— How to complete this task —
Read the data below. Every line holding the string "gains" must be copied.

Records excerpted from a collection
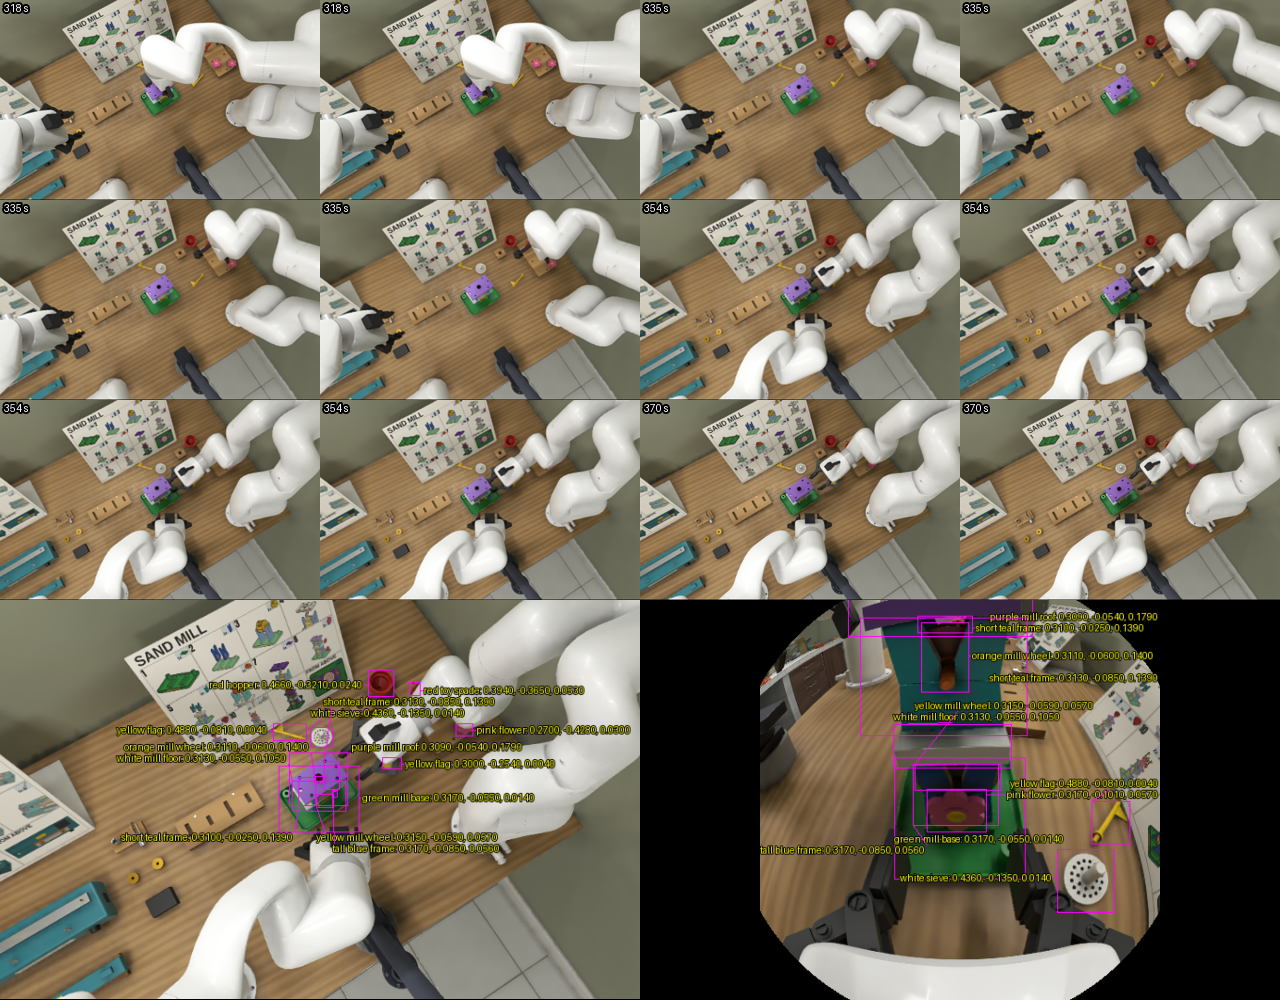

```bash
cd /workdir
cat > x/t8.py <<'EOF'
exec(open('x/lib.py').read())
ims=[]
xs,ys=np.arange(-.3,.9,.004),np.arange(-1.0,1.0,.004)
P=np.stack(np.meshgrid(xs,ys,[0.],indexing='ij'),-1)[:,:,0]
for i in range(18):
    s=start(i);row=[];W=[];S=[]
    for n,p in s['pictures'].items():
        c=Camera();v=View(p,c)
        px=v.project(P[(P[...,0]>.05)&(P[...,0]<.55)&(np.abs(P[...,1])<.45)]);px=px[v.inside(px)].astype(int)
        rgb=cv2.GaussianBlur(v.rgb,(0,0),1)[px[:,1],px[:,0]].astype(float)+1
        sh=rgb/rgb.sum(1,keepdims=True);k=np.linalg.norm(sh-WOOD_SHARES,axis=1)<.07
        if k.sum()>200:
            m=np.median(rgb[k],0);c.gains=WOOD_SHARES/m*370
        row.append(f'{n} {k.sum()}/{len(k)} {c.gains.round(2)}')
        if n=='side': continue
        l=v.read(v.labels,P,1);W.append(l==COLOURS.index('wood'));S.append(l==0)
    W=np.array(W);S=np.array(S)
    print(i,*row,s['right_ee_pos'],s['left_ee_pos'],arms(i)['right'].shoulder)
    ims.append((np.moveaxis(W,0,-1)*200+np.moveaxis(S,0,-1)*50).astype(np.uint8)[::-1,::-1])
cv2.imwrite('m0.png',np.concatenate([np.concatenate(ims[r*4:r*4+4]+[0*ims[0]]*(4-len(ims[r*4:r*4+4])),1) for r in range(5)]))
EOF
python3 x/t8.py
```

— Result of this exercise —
            m=np.median(rgb[k],0);c.gains=WOOD_SHARES/m*370
        row.append(f'{n} {k.sum()}/{len(k)} {c.gains.round(2)}')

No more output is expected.